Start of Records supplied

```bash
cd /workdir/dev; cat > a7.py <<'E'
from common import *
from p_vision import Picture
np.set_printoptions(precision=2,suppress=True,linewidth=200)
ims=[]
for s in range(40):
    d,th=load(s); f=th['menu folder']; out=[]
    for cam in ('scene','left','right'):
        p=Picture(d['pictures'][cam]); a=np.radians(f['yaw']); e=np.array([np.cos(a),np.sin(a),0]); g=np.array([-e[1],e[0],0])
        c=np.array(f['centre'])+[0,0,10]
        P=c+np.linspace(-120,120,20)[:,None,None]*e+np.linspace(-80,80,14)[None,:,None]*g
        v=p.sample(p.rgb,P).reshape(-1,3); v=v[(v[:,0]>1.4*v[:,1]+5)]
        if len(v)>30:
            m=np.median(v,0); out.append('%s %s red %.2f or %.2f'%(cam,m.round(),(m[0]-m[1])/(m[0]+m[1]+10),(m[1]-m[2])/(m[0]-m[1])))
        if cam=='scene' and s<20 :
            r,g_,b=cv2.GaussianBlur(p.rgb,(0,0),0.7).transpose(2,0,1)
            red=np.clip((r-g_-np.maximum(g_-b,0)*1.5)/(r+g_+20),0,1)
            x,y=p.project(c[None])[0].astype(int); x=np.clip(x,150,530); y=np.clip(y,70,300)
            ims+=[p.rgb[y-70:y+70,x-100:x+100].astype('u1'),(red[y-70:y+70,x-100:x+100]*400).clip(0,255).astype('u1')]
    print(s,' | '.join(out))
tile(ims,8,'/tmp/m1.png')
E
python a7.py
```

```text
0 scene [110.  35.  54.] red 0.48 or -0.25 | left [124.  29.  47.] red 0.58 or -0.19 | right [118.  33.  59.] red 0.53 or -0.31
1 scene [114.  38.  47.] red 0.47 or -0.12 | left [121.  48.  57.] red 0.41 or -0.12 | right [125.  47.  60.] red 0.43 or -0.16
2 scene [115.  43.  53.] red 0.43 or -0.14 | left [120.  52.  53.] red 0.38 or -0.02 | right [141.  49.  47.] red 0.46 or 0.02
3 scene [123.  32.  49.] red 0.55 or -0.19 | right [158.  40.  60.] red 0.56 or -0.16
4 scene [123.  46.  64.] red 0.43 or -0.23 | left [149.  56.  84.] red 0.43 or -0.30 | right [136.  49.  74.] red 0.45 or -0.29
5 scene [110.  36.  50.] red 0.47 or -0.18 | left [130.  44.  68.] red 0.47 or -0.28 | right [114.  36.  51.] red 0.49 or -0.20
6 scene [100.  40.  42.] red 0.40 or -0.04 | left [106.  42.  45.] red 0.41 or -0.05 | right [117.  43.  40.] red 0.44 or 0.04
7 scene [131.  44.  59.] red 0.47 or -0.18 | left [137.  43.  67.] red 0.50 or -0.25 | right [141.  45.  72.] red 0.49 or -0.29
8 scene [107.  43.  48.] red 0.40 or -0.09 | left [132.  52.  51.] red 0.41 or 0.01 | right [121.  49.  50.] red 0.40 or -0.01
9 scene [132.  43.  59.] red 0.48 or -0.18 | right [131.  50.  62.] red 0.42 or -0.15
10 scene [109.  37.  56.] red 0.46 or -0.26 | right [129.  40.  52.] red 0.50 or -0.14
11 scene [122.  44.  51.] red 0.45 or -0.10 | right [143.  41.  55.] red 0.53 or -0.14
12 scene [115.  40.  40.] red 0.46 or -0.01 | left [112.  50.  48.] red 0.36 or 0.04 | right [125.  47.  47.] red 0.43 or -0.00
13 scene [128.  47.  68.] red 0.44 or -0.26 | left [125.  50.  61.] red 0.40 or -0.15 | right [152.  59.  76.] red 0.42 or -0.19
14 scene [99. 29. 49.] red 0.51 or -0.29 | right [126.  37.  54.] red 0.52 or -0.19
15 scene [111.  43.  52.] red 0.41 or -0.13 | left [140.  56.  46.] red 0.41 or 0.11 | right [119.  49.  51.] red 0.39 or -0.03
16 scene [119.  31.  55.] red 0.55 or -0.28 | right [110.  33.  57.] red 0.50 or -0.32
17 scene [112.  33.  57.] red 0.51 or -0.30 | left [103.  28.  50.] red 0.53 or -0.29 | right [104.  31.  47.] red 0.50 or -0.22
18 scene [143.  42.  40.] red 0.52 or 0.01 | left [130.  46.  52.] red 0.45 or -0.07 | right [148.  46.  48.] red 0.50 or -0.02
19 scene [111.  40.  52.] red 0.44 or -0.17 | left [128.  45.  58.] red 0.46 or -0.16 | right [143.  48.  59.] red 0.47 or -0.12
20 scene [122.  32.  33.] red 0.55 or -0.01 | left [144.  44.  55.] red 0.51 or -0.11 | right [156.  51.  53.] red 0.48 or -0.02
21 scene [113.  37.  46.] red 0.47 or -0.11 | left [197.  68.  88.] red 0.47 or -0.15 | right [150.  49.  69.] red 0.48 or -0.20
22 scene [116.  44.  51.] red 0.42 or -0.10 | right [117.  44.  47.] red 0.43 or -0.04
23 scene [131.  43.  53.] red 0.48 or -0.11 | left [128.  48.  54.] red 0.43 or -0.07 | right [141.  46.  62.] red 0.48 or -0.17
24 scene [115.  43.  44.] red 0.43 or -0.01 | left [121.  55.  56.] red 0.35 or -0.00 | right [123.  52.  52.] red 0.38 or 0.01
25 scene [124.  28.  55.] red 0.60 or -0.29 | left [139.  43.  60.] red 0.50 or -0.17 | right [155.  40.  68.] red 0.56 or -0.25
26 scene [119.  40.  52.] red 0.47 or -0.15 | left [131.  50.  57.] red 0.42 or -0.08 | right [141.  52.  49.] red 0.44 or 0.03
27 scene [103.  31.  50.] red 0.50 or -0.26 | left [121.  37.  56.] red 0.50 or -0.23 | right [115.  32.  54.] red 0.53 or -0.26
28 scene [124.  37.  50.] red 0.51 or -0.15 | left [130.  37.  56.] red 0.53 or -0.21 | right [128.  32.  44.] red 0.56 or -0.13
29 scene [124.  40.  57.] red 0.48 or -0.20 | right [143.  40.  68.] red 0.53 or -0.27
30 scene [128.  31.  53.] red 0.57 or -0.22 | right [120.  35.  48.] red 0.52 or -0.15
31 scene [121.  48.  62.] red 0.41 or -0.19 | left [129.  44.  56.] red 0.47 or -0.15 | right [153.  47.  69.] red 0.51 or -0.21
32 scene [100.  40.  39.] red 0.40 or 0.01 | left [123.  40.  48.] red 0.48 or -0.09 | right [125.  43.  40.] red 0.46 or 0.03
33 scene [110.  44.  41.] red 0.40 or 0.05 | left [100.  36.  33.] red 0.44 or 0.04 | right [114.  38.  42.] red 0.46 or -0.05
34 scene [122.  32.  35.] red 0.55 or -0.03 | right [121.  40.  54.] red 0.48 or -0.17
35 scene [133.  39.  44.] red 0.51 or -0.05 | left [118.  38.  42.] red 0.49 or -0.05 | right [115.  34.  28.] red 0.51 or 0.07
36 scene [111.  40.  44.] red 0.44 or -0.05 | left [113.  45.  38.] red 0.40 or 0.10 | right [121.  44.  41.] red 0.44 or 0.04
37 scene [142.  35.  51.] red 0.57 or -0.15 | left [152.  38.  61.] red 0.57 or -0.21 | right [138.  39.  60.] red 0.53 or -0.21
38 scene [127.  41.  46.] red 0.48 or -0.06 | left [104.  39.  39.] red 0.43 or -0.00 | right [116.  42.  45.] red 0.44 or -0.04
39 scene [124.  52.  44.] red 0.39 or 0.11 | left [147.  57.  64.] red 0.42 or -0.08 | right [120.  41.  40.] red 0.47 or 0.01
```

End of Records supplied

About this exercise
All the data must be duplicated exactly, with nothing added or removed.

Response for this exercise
```bash
cd /workdir/dev; cat > a7.py <<'E'
from common import *
from p_vision import Picture
np.set_printoptions(precision=2,suppress=True,linewidth=200)
ims=[]
for s in range(40):
    d,th=load(s); f=th['menu folder']; out=[]
    for cam in ('scene','left','right'):
        p=Picture(d['pictures'][cam]); a=np.radians(f['yaw']); e=np.array([np.cos(a),np.sin(a),0]); g=np.array([-e[1],e[0],0])
        c=np.array(f['centre'])+[0,0,10]
        P=c+np.linspace(-120,120,20)[:,None,None]*e+np.linspace(-80,80,14)[None,:,None]*g
        v=p.sample(p.rgb,P).reshape(-1,3); v=v[(v[:,0]>1.4*v[:,1]+5)]
        if len(v)>30:
            m=np.median(v,0); out.append('%s %s red %.2f or %.2f'%(cam,m.round(),(m[0]-m[1])/(m[0]+m[1]+10),(m[1]-m[2])/(m[0]-m[1])))
        if cam=='scene' and s<20 :
            r,g_,b=cv2.GaussianBlur(p.rgb,(0,0),0.7).transpose(2,0,1)
            red=np.clip((r-g_-np.maximum(g_-b,0)*1.5)/(r+g_+20),0,1)
            x,y=p.project(c[None])[0].astype(int); x=np.clip(x,150,530); y=np.clip(y,70,300)
            ims+=[p.rgb[y-70:y+70,x-100:x+100].astype('u1'),(red[y-70:y+70,x-100:x+100]*400).clip(0,255).astype('u1')]
    print(s,' | '.join(out))
tile(ims,8,'/tmp/m1.png')
E
python a7.py
```

```text
0 scene [110.  35.  54.] red 0.48 or -0.25 | left [124.  29.  47.] red 0.58 or -0.19 | right [118.  33.  59.] red 0.53 or -0.31
1 scene [114.  38.  47.] red 0.47 or -0.12 | left [121.  48.  57.] red 0.41 or -0.12 | right [125.  47.  60.] red 0.43 or -0.16
2 scene [115.  43.  53.] red 0.43 or -0.14 | left [120.  52.  53.] red 0.38 or -0.02 | right [141.  49.  47.] red 0.46 or 0.02
3 scene [123.  32.  49.] red 0.55 or -0.19 | right [158.  40.  60.] red 0.56 or -0.16
4 scene [123.  46.  64.] red 0.43 or -0.23 | left [149.  56.  84.] red 0.43 or -0.30 | right [136.  49.  74.] red 0.45 or -0.29
5 scene [110.  36.  50.] red 0.47 or -0.18 | left [130.  44.  68.] red 0.47 or -0.28 | right [114.  36.  51.] red 0.49 or -0.20
6 scene [100.  40.  42.] red 0.40 or -0.04 | left [106.  42.  45.] red 0.41 or -0.05 | right [117.  43.  40.] red 0.44 or 0.04
7 scene [131.  44.  59.] red 0.47 or -0.18 | left [137.  43.  67.] red 0.50 or -0.25 | right [141.  45.  72.] red 0.49 or -0.29
8 scene [107.  43.  48.] red 0.40 or -0.09 | left [132.  52.  51.] red 0.41 or 0.01 | right [121.  49.  50.] red 0.40 or -0.01
9 scene [132.  43.  59.] red 0.48 or -0.18 | right [131.  50.  62.] red 0.42 or -0.15
10 scene [109.  37.  56.] red 0.46 or -0.26 | right [129.  40.  52.] red 0.50 or -0.14
11 scene [122.  44.  51.] red 0.45 or -0.10 | right [143.  41.  55.] red 0.53 or -0.14
12 scene [115.  40.  40.] red 0.46 or -0.01 | left [112.  50.  48.] red 0.36 or 0.04 | right [125.  47.  47.] red 0.43 or -0.00
13 scene [128.  47.  68.] red 0.44 or -0.26 | left [125.  50.  61.] red 0.40 or -0.15 | right [152.  59.  76.] red 0.42 or -0.19
14 scene [99. 29. 49.] red 0.51 or -0.29 | right [126.  37.  54.] red 0.52 or -0.19
15 scene [111.  43.  52.] red 0.41 or -0.13 | left [140.  56.  46.] red 0.41 or 0.11 | right [119.  49.  51.] red 0.39 or -0.03
16 scene [119.  31.  55.] red 0.55 or -0.28 | right [110.  33.  57.] red 0.50 or -0.32
17 scene [112.  33.  57.] red 0.51 or -0.30 | left [103.  28.  50.] red 0.53 or -0.29 | right [104.  31.  47.] red 0.50 or -0.22
18 scene [143.  42.  40.] red 0.52 or 0.01 | left [130.  46.  52.] red 0.45 or -0.07 | right [148.  46.  48.] red 0.50 or -0.02
19 scene [111.  40.  52.] red 0.44 or -0.17 | left [128.  45.  58.] red 0.46 or -0.16 | right [143.  48.  59.] red 0.47 or -0.12
20 scene [122.  32.  33.] red 0.55 or -0.01 | left [144.  44.  55.] red 0.51 or -0.11 | right [156.  51.  53.] red 0.48 or -0.02
21 scene [113.  37.  46.] red 0.47 or -0.11 | left [197.  68.  88.] red 0.47 or -0.15 | right [150.  49.  69.] red 0.48 or -0.20
22 scene [116.  44.  51.] red 0.42 or -0.10 | right [117.  44.  47.] red 0.43 or -0.04
23 scene [131.  43.  53.] red 0.48 or -0.11 | left [128.  48.  54.] red 0.43 or -0.07 | right [141.  46.  62.] red 0.48 or -0.17
24 scene [115.  43.  44.] red 0.43 or -0.01 | left [121.  55.  56.] red 0.35 or -0.00 | right [123.  52.  52.] red 0.38 or 0.01
25 scene [124.  28.  55.] red 0.60 or -0.29 | left [139.  43.  60.] red 0.50 or -0.17 | right [155.  40.  68.] red 0.56 or -0.25
26 scene [119.  40.  52.] red 0.47 or -0.15 | left [131.  50.  57.] red 0.42 or -0.08 | right [141.  52.  49.] red 0.44 or 0.03
27 scene [103.  31.  50.] red 0.50 or -0.26 | left [121.  37.  56.] red 0.50 or -0.23 | right [115.  32.  54.] red 0.53 or -0.26
28 scene [124.  37.  50.] red 0.51 or -0.15 | left [130.  37.  56.] red 0.53 or -0.21 | right [128.  32.  44.] red 0.56 or -0.13
29 scene [124.  40.  57.] red 0.48 or -0.20 | right [143.  40.  68.] red 0.53 or -0.27
30 scene [128.  31.  53.] red 0.57 or -0.22 | right [120.  35.  48.] red 0.52 or -0.15
31 scene [121.  48.  62.] red 0.41 or -0.19 | left [129.  44.  56.] red 0.47 or -0.15 | right [153.  47.  69.] red 0.51 or -0.21
32 scene [100.  40.  39.] red 0.40 or 0.01 | left [123.  40.  48.] red 0.48 or -0.09 | right [125.  43.  40.] red 0.46 or 0.03
33 scene [110.  44.  41.] red 0.40 or 0.05 | left [100.  36.  33.] red 0.44 or 0.04 | right [114.  38.  42.] red 0.46 or -0.05
34 scene [122.  32.  35.] red 0.55 or -0.03 | right [121.  40.  54.] red 0.48 or -0.17
35 scene [133.  39.  44.] red 0.51 or -0.05 | left [118.  38.  42.] red 0.49 or -0.05 | right [115.  34.  28.] red 0.51 or 0.07
36 scene [111.  40.  44.] red 0.44 or -0.05 | left [113.  45.  38.] red 0.40 or 0.10 | right [121.  44.  41.] red 0.44 or 0.04
37 scene [142.  35.  51.] red 0.57 or -0.15 | left [152.  38.  61.] red 0.57 or -0.21 | right [138.  39.  60.] red 0.53 or -0.21
38 scene [127.  41.  46.] red 0.48 or -0.06 | left [104.  39.  39.] red 0.43 or -0.00 | right [116.  42.  45.] red 0.44 or -0.04
39 scene [124.  52.  44.] red 0.39 or 0.11 | left [147.  57.  64.] red 0.42 or -0.08 | right [120.  41.  40.] red 0.47 or 0.01
```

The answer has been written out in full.